Selected Annual | Year | Year | Year |
Financial Information | ended | ended | ended |
All amounts in EUR000's, except | 31-Dec | 31-Dec | 31-Dec |
shares and per share figures | 2013 | 2012 | 2011 |
Revenue | 10,325 | 27,862 | 24,675 |
Operating Expenses | 11,350 | 24,974 | 21,991 |
G&A Expenses * | 899 | 1,152 | 1,233 |
Other (income) and expenses | (73) | 272 | 833 |
Mineral property impairment | 9,058 | 34 | 41 |
Gain (loss) on fair valuation derivative liability | - | (234) | (1,797) |
Income tax expense (recovery) | (823) | 366 | (212) |
Net income (loss) | (10,087) | 1,298 | 2,586 |
Earnings (loss) per share (basic and diluted) | (0.07) | 0.01 | 0.02 |
Cash Flow from (used) operating activities | (971) | 3,833 | 3,875 |
Cash Flow from (used) investing activities | (831) | (2,279) | (4,131) |
Cash Flow from (used) financing activities | - | (804) | 1,455 |
Net increase (decrease) in cash | (1,971) | 702 | 1,122 |
Cash at end of period | 239 | 2,210 | 1,508 |
Total Assets | 10,356 | 24,078 | 24,774 |
Total Liabilities | 9,261 | 12,895 | 14,923 |
Shareholders' equity | 1,096 | 11,183 | 9,851 |
Working Capital ** | (485) | (1,899) | (1,151) |
Weighted average number of shares outstanding*** | 151,812,291 | 151,812,291 | 148,656,234 |
Dividends per Share | - | - | - |
*: Including stock based compensation | |||
**: Current assets less current liabilities | |||
***: Following the share consolidation on 26th March, 2014 the weighted average number of shares outstanding was 24,275,442 |
During the fourth quarter:
The Company generated a net loss of EUR4,630,273, EUR0.03 per share in the fourth quarter primarily due to an impairment charge against the Hitura mineral property.

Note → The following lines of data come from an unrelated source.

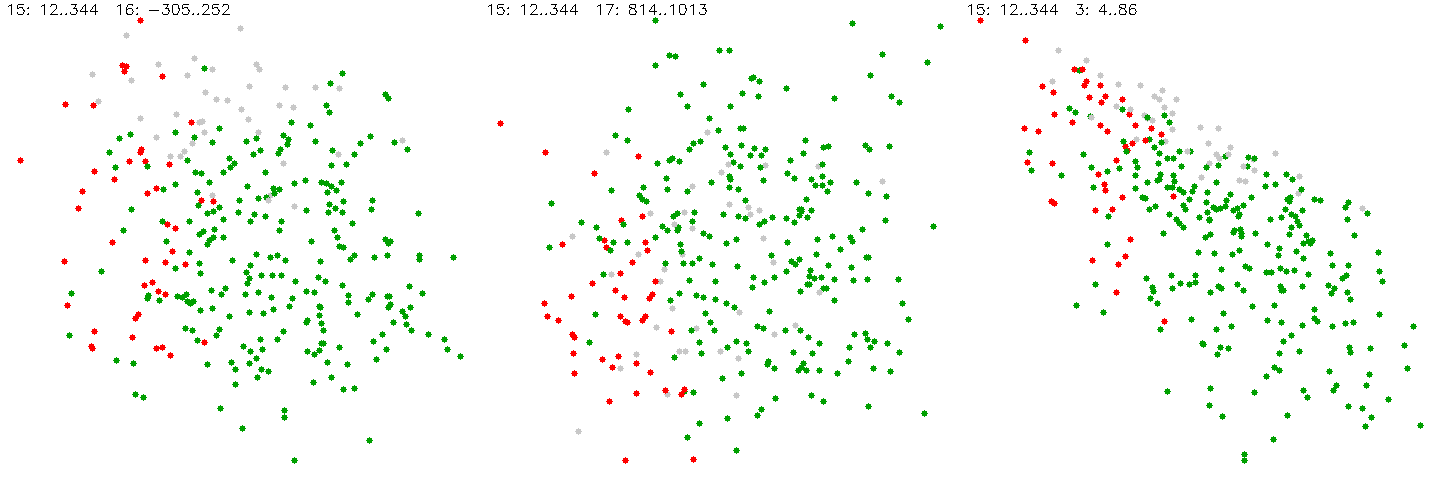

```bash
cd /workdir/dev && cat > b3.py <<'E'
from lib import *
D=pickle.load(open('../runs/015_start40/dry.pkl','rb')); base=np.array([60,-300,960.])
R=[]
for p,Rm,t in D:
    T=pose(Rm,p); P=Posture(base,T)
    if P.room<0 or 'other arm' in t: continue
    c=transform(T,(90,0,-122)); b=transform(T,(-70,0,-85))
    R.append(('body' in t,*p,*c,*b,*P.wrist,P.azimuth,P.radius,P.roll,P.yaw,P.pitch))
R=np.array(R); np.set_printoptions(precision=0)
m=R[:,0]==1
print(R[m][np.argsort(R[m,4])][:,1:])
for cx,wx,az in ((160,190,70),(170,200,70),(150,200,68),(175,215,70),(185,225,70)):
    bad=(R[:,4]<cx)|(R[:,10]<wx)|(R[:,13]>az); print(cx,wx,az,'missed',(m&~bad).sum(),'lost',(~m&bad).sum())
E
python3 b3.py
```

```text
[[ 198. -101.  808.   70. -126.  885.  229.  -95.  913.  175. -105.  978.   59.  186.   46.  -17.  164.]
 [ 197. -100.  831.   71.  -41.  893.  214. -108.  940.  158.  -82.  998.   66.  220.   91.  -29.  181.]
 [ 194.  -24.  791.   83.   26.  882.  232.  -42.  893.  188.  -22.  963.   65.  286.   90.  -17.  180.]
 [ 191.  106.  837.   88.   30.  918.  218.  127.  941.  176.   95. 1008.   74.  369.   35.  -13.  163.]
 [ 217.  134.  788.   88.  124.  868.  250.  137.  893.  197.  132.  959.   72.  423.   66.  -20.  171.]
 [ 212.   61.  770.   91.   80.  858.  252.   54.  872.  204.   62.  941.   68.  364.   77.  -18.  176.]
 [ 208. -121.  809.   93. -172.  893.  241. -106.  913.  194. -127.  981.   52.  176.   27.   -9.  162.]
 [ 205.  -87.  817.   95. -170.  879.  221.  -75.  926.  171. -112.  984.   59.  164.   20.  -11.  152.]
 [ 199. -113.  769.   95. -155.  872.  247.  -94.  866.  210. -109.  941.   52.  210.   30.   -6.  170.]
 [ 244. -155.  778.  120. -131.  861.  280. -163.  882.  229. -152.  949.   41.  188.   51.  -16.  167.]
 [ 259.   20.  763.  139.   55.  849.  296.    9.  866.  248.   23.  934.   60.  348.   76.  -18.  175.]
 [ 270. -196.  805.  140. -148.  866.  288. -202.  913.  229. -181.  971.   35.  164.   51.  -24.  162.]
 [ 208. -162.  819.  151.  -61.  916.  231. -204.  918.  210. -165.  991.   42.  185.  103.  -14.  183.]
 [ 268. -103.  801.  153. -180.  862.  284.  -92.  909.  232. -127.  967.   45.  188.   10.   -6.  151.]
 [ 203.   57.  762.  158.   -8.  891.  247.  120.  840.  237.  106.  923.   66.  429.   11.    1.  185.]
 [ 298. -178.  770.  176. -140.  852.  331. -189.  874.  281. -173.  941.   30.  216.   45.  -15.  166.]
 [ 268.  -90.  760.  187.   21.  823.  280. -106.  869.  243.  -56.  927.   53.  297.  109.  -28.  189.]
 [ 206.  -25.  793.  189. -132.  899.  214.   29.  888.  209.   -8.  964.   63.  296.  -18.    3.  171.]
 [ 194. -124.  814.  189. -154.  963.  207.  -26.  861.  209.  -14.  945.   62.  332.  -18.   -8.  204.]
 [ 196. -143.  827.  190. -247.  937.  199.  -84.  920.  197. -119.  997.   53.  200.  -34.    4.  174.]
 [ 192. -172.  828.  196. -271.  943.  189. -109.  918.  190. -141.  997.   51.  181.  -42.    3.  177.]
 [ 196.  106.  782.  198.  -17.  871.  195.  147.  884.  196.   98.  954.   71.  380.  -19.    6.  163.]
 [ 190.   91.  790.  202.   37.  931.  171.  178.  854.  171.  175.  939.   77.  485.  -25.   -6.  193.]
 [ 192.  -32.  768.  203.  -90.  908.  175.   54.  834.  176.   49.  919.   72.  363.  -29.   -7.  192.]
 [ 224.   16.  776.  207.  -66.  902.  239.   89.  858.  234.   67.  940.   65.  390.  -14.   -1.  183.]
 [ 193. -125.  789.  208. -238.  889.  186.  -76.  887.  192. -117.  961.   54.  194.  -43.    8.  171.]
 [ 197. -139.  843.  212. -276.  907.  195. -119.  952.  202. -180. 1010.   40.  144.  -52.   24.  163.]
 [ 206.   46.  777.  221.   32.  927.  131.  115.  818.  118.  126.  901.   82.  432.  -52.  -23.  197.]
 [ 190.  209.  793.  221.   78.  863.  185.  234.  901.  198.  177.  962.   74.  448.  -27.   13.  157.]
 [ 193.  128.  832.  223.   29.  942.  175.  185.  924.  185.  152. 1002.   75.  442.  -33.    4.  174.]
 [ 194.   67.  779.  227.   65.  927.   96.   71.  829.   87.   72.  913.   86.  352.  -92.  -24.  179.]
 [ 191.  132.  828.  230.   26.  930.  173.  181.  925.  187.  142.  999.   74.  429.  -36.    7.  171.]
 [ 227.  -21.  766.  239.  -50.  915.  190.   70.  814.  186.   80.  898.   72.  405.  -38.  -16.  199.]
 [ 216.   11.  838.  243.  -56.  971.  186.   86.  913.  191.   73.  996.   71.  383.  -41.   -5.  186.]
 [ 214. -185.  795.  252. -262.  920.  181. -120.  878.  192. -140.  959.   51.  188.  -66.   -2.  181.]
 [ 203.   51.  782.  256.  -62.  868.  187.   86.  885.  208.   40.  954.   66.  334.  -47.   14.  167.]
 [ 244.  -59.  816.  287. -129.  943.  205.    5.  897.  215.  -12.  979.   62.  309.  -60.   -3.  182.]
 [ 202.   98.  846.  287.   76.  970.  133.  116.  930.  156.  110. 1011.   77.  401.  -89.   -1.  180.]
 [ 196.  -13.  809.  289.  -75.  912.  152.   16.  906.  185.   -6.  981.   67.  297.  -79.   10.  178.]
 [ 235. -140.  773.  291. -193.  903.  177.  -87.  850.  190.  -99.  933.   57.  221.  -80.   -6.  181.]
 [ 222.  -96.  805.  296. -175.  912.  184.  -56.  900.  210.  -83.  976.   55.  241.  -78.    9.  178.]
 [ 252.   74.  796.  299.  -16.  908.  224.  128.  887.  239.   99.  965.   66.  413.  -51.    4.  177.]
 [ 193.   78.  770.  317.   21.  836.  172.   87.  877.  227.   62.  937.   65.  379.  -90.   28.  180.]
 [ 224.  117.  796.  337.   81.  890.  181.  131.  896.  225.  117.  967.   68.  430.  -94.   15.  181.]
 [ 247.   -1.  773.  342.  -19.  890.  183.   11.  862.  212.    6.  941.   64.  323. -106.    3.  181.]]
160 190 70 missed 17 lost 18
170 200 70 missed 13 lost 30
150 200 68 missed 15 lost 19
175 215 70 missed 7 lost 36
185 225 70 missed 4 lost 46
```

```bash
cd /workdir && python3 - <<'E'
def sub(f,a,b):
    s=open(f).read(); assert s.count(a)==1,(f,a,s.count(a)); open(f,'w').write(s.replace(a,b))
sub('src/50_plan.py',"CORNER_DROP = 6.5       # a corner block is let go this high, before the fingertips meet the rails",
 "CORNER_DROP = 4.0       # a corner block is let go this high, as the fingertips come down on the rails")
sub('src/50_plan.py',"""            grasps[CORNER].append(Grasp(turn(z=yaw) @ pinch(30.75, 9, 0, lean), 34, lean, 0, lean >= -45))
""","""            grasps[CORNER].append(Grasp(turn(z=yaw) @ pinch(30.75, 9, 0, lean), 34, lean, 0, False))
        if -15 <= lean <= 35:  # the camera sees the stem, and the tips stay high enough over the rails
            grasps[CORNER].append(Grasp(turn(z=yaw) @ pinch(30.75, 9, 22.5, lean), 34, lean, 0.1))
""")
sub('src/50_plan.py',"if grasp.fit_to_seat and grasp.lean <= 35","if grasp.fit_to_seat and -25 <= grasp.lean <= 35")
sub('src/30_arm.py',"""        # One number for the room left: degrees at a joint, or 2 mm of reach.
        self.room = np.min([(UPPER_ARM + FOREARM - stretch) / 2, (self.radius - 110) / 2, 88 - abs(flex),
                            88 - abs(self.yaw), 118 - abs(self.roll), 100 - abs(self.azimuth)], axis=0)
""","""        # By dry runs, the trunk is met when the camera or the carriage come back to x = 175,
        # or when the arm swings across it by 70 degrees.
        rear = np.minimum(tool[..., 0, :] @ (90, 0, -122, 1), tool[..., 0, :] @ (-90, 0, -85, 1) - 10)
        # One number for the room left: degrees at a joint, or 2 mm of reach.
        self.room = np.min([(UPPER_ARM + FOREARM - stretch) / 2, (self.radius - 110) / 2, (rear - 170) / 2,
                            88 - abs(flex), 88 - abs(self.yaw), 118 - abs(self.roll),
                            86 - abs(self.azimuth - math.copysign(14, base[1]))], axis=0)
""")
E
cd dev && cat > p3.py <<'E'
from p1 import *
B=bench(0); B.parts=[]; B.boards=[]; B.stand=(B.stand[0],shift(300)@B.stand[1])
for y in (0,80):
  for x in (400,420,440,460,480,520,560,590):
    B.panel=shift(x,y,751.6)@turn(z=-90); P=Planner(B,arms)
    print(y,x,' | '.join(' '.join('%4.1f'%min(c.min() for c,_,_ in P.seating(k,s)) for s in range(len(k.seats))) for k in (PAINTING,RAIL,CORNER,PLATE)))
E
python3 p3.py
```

This compares with a net loss of EUR4,295,872 or EUR0.03 per share for the previous quarter and a net loss of EUR1,120,855 or EURnil per share reported for the fourth quarter of fiscal 2012 and net income of EUR641,242 or EUR0.01 per share for the fourth quarter of 2011.
Compared to the prior year:
- In fiscal 2013, the Company produced 934 tonnes of nickel and EUR10,324,919 in revenues. In fiscal 2012, the Company produced 2,282 tonnes of nickel and EUR27,862,112 in revenues.
- Cash decreased to EUR239,193 (2012: EUR2,210,369) as a result of the cessation of mining operations and investment and exploration and development expenses of EUR830,822.
- General and administrative expenses decreased to EUR899,173 (2012: EUR1,151,747) substantially as a consequence of cost cutting measures implemented following the cessation of mining operations. Increases in legal and travel costs were offset by lower public relations, consulting and stock compensation expenses.
- Other income was EUR72,973 (2012: expense EUR38,311) due mainly to foreign exchange.
- Accounts receivable EUR692 (2012: EUR985,200), inventories EUR156,480 (2012: EUR1,356,363) and prepaid expenses EUR43,535 (2012: EUR113,356), decreased significantly as a consequence of the cessation of Hitura nickel production.
- Long lived assets decreased significantly to EUR9,658,035 (2012: EUR18,782,217) as a consequence of the EUR9,023,630 impairment charge taken against the Hitura Nickel Mine and the transfer of underground mining equipment to assets held for sale. The decrease was partially offset by the transfer of slow moving inventory of spares and consumables from current to long-term assets.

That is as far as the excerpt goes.